No occasion to deceive or to defraud others; is this the blessing riches bestow on a rich man if he is good and upright? Instead of challenging Cepahlus’ answer as such, Socrates viewed it as an implicit definition of justice, which he made explicit and subjected to questioning: ‘Well said indeed, Cephalus; but as concerning justice (touto d’ auto, tȇn dikaiosunȇn), what is it? To speak the truth and to pay our debts – no more than this (potera tȇn alȇtheian auto phȇsomen eiani haplȏs houtȏs kai to apodidonai an tis ti para tou labȇi)? May not these very actions be sometimes justly (dikaiȏs) and sometimes unjustly (adikȏs) performed? Suppose that a friend when in his right mind has deposited arms with me and he asks for them when he is not in right mind, ought I to give them back to him? No one would say that I ought or that I should be right in doing so, any more than they would say that I ought always to speak the truth to one who is in this condition.’ – Cephalus: ‘You are quite right.’ – Socrates: ‘But then, speaking the truth and paying your debts is not a correct definition of justice (Ouk ara houtos horos estin dikaiosunȇs, alȇthȇ te legein kai ha an labȇi tis apodidonai).’ – Polemarchus interposed: ‘Quite correct, Socrates, if Simonides is to be believed.’ – Cephalus: ‘I fear that I must go now, for I have to look after the sacrifices, and I hand over the argument to the company.’ – Polemarchus: ‘Am I not your heir (Oukoun egȏ tȏn ge sȏn klȇronomos, 331d8)?’ – Cephalus: ‘To be sure (Panu ge).’ – Socrates: ‘Tell me then (Lege dȇ), O thou heir of the argument (su ho tou logou klȇronomos), what did Simonides say, and according to you truly say, about justice (ti phȇis ton Simȏnidȇn legonta orthȏs legein peri dikaiosunȇs)? – Polemarchus: ‘He said that the repayment of a debt (Hoti to ta opheilomena hekastȏi apodidonai) is just (diakion esti), and in saying so (touto legȏn) he appears to me to be right (dokei emoige kalȏs legein).’ (331c1-331e4, translation is Jowett’s, with one exception. Jowett wrongly translates 331d8 ‘Polemarchus, then, is your heir? I said,’ giving the direct speech to Socrates. The Republic is narrated by Socrates, and sometimes his reporting of direct speech in short sentences is rather convoluted, as in this case: Oukoun, ephȇ, egȏ, ho Polemarchos, tȏn ge sȏn klȇronomos.)

***
Every contemporary of Plato knew that the riches Polemarchus inherited from his father caused his undoing. Let me quote from the speech that his brother Lysias wrote against Eratosthenes, one of the Thirty: ‘Polemarchus received from the Thirty their accustomed order to drink hemlock … They had seven hundred shields of ours, they had all that silver and gold, with copper, jewellery, furniture and women’s apparel beyond what they had ever expected to get; also a hundred and twenty slaves, of whom they took the ablest, delivering the rest to the Treasury.’ (XII. 17-19, tr. W. R. M. Lamb)

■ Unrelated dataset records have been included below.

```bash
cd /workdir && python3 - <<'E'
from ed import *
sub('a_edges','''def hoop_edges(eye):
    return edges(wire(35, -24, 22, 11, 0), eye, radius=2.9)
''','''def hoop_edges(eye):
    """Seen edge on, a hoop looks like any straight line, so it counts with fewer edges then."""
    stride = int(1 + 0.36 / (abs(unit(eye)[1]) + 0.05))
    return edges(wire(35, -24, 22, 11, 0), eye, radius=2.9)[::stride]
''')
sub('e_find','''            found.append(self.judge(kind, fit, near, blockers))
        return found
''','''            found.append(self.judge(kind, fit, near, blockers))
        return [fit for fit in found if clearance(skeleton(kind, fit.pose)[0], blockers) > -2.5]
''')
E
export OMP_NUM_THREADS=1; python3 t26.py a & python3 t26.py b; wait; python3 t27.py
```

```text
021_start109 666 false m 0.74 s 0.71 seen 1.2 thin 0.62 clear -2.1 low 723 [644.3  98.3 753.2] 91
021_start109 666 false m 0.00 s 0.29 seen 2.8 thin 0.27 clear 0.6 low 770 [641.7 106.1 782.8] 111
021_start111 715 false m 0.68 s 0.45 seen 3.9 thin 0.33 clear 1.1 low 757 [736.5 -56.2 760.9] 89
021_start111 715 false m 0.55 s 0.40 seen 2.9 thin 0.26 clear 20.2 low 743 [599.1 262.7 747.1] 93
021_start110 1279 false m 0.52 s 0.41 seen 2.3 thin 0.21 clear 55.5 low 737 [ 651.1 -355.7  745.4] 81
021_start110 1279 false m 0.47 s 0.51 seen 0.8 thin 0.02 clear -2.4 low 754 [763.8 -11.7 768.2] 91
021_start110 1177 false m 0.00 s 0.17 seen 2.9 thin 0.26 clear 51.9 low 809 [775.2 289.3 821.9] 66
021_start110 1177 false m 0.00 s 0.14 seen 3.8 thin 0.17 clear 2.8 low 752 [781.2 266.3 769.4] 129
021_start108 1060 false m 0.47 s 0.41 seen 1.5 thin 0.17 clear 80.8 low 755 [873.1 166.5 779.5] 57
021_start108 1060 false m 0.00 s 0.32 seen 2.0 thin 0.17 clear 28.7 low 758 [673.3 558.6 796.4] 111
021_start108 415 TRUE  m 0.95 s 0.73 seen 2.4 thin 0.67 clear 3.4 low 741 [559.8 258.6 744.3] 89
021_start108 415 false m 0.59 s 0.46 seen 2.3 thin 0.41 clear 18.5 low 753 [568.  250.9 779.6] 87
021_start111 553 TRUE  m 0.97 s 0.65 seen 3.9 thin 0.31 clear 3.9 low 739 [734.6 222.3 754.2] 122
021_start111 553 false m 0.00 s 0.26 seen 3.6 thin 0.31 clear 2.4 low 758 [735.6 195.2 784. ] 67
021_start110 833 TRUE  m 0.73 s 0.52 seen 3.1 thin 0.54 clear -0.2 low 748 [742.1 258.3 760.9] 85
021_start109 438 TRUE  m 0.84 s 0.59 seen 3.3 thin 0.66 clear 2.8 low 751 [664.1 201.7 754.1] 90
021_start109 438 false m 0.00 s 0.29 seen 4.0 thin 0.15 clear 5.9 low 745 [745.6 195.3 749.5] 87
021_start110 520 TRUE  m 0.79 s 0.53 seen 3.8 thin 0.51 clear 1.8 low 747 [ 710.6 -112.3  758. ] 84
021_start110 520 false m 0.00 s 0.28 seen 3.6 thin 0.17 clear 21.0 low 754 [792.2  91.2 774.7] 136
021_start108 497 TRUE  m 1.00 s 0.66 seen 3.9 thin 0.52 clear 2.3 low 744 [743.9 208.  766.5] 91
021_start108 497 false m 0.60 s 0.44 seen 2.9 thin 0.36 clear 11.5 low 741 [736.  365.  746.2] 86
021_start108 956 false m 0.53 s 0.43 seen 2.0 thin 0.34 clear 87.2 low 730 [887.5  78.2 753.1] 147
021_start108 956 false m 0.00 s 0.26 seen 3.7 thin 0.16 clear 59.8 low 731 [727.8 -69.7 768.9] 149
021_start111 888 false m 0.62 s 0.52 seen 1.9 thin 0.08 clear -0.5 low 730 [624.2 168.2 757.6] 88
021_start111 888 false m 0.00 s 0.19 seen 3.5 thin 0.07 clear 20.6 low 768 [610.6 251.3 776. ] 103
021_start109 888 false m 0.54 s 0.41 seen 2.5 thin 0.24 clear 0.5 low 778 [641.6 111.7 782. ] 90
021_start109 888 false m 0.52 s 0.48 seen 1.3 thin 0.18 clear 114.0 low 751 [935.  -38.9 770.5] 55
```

When Polemarchus took the argument over from his father, he did so as his heir, and Socrates reemphasized this. Obviously, the contemporary reader would have expected that Socrates would prove Polemarchus to be wrong, and that in doing so Plato would recant his presentation of the latter in the Phaedrus as an exemplary philosopher whose days on earth were bound to be blessed with happiness. (See Phaedrus 256a7-b1 and 257b2-6)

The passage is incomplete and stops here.